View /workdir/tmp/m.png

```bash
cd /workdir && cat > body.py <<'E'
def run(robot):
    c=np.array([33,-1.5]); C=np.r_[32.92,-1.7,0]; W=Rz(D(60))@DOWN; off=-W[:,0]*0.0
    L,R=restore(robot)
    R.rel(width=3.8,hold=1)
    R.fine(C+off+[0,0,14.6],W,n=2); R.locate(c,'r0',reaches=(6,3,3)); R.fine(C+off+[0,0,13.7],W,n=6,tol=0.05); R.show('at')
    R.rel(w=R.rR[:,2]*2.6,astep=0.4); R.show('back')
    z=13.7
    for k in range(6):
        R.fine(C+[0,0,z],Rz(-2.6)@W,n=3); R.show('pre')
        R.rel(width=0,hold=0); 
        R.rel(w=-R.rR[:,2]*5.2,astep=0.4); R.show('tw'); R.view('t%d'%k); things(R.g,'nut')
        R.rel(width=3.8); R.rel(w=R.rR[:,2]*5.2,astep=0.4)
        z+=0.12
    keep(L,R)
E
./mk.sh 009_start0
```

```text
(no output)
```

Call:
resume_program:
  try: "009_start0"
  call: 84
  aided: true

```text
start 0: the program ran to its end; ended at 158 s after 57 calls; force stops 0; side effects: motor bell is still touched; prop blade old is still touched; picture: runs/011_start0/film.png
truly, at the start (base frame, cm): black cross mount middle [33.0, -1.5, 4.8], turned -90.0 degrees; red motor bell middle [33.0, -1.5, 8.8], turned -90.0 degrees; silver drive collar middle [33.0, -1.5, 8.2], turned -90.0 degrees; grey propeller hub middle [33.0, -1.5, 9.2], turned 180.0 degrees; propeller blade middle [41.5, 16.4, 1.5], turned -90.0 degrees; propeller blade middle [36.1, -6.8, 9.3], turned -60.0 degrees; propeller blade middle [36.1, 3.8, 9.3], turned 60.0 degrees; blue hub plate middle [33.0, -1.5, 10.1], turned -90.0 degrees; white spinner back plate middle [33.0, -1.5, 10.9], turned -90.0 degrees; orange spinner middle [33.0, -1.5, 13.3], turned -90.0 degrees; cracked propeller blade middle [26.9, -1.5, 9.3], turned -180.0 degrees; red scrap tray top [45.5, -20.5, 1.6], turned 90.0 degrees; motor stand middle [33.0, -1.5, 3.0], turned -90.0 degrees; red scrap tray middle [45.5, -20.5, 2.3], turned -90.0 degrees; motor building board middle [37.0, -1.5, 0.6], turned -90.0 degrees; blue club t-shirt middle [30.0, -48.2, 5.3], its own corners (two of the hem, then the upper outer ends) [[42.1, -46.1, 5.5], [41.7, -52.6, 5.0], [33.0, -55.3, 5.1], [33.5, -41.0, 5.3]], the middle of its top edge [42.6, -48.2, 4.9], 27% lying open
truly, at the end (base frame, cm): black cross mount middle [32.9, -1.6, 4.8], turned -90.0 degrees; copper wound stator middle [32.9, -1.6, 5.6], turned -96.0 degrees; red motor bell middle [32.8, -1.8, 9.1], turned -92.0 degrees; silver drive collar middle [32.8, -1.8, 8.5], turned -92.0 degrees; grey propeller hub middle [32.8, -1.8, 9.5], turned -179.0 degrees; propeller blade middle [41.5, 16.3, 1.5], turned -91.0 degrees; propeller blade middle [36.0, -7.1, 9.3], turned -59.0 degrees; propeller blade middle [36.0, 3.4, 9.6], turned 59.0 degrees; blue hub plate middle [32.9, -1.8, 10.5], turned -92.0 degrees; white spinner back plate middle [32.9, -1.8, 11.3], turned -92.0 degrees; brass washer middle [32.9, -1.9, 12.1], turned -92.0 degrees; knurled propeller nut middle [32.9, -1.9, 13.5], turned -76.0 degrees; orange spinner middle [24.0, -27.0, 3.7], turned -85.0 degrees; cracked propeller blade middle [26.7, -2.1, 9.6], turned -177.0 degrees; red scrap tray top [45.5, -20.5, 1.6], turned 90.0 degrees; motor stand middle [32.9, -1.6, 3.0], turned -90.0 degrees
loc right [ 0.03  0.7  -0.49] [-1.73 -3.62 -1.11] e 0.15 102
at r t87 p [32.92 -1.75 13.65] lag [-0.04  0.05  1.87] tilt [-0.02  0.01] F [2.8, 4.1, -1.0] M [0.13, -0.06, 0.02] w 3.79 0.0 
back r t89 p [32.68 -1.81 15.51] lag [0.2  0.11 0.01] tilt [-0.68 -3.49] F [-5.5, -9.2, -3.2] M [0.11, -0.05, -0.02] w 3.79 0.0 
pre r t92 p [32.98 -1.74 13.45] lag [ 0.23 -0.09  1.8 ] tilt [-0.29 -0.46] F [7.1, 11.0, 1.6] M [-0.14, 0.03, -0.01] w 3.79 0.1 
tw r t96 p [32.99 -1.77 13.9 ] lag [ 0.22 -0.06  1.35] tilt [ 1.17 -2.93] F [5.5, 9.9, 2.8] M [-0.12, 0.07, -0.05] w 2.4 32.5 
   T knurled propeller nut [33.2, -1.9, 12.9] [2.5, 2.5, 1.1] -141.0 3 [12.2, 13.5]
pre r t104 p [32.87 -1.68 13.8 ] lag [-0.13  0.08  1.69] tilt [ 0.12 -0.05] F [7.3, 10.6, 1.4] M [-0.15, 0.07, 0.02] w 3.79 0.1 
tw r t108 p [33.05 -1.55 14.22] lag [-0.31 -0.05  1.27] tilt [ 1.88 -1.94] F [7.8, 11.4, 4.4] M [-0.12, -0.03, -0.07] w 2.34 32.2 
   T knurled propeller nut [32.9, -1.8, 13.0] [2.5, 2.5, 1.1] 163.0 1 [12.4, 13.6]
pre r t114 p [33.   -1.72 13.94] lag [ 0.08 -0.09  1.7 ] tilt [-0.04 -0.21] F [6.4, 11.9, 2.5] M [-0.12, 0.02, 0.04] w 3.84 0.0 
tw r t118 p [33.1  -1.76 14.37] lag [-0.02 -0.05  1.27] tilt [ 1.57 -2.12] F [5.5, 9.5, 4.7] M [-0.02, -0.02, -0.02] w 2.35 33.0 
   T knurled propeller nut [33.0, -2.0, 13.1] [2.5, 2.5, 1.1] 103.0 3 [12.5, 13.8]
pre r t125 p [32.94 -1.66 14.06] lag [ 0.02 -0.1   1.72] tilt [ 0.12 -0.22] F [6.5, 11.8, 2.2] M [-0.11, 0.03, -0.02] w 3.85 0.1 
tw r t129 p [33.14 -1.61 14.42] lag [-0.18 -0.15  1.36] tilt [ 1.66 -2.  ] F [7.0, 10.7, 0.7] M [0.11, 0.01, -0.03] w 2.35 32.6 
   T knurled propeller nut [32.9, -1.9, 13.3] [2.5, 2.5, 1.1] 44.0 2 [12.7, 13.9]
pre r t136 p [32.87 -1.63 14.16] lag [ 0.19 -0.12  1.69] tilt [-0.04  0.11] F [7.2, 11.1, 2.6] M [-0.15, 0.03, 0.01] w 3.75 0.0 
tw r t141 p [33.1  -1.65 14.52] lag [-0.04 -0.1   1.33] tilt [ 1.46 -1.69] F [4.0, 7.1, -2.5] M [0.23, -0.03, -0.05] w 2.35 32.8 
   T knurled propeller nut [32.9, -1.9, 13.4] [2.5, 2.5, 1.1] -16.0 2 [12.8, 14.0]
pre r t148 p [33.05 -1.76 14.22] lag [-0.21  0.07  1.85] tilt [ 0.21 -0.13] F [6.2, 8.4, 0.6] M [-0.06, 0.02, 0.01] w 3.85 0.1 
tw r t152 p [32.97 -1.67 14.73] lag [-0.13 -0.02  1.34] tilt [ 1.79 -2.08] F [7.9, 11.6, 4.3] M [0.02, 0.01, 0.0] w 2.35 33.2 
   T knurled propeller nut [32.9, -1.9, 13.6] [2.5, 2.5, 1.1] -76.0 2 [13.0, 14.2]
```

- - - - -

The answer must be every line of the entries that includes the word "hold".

    R.rel(width=3.8,hold=1)
        R.rel(width=0,hold=0); 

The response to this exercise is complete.